Data Is Now a Team Sport

Collaboration, not centralization is the new playbook

This week I participated in an informative event that Cloudera hosted with TechCrunch: Data and the Culture Transformation. The event was moderated by tech industry analyst Maribel Lopez, and we were joined by Shirley Collie, chief health analytics actuary at Discovery Health in South Africa. The conversations focused on how company data cultures are rapidly evolving and delivering new levels of value to businesses with the emergence of data ecosystems.

In more basic terms: we talked about how data is becoming a team sport. 

There are two major shifts happening that are driving this change. One is the macro story, the big picture. Companies are relying more and more on data to make critical business decisions. Just about every company wants to become data driven, but doing so is becoming ever more complicated. The volume of available data is exploding, and businesses need to power hundreds of initiatives, often simultaneously—and each initiative needs access to precisely the right data at the right time. I’m sure you can relate. 

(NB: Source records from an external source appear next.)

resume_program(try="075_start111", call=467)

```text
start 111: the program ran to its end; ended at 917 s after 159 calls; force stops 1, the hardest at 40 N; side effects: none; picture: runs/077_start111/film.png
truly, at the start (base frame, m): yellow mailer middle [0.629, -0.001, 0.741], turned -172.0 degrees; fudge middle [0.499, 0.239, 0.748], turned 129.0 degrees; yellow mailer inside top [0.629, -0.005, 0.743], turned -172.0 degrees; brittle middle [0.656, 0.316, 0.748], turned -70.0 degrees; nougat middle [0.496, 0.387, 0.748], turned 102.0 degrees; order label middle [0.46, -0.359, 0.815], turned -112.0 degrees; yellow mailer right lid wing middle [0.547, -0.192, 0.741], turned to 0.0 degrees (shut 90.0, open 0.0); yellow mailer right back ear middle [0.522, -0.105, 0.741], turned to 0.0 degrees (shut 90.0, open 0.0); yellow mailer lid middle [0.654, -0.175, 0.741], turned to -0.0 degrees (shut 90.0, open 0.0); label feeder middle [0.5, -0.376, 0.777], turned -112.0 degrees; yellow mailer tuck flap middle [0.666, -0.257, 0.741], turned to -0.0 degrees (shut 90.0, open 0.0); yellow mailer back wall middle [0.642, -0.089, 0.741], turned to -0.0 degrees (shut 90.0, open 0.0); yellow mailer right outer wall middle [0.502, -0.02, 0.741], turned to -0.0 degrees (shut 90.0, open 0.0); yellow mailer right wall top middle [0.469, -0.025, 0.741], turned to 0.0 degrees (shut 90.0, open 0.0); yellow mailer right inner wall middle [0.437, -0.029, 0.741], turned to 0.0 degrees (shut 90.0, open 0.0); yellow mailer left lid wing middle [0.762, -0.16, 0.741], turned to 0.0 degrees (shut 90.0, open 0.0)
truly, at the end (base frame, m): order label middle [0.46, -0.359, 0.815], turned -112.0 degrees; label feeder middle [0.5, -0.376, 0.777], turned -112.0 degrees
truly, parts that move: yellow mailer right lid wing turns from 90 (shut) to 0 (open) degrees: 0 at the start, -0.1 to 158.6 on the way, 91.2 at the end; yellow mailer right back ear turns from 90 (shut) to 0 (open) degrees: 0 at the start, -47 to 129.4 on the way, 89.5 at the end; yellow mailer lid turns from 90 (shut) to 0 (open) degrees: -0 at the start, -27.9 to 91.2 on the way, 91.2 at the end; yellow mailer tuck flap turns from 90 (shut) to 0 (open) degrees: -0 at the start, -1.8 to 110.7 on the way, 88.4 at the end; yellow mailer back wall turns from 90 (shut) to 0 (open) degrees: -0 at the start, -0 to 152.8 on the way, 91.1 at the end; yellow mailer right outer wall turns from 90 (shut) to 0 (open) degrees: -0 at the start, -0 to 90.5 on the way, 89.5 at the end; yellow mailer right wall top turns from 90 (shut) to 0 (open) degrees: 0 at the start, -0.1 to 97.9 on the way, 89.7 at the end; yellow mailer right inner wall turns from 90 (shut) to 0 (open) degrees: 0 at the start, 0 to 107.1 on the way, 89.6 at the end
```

The second shift is at the micro level, within every business down to the team level. Modern data-driven organizations have realized that taking control of their data has to happen locally, within small, agile teams. This requires product thinking – decentralizing control of data and reducing dependencies—and all of this must happen without ever sacrificing security and governance. These smaller teams are now able to collaborate more easily with other small teams, creating greater efficiencies and an increased ability to scale. Through this collaboration, these agile teams are now better able to solve real business problems with data because they have fast, self-service access to reliable data wherever it resides and whatever the source. It’s this level of access across the organization that is driving real value for companies. 

The technology foundation for this is enabling a single view of a data set across every line of business, every country, and every device where the data set is used. Once you’ve created the processes and infrastructure to leverage all the data sources you have access to, you’re ready to advance to connected and collaborative ecosystems. One example is an insurance customer of ours that used to offer auto insurance only in very limited tiers of coverage, like $150,000 or $300,000, because that’s all their actuarial models were set up to do for decades. The challenge they brought to us was, “What if we could offer a customer $87,500 worth of coverage, or some other very specific amount that they wanted?” Along with, “What if we could tune the rates at the zipcode level instead of the state level?” Behind these questions were huge assumptions in the volumes of data they had to process and the responsiveness that they needed from their analytic models. By understanding their business goals, we were able to help them design a data strategy around it.

What is a collaborative data ecosystem? Maribel did an excellent job explaining it: it’s a platform that combines data from numerous providers and builds value through the use of processed data sets. These data sets could be from open data sources or multiple parties within an industry, or they can cut across sectors, data domains, and value chains. This is all possible today, and this culture transformation is happening right now.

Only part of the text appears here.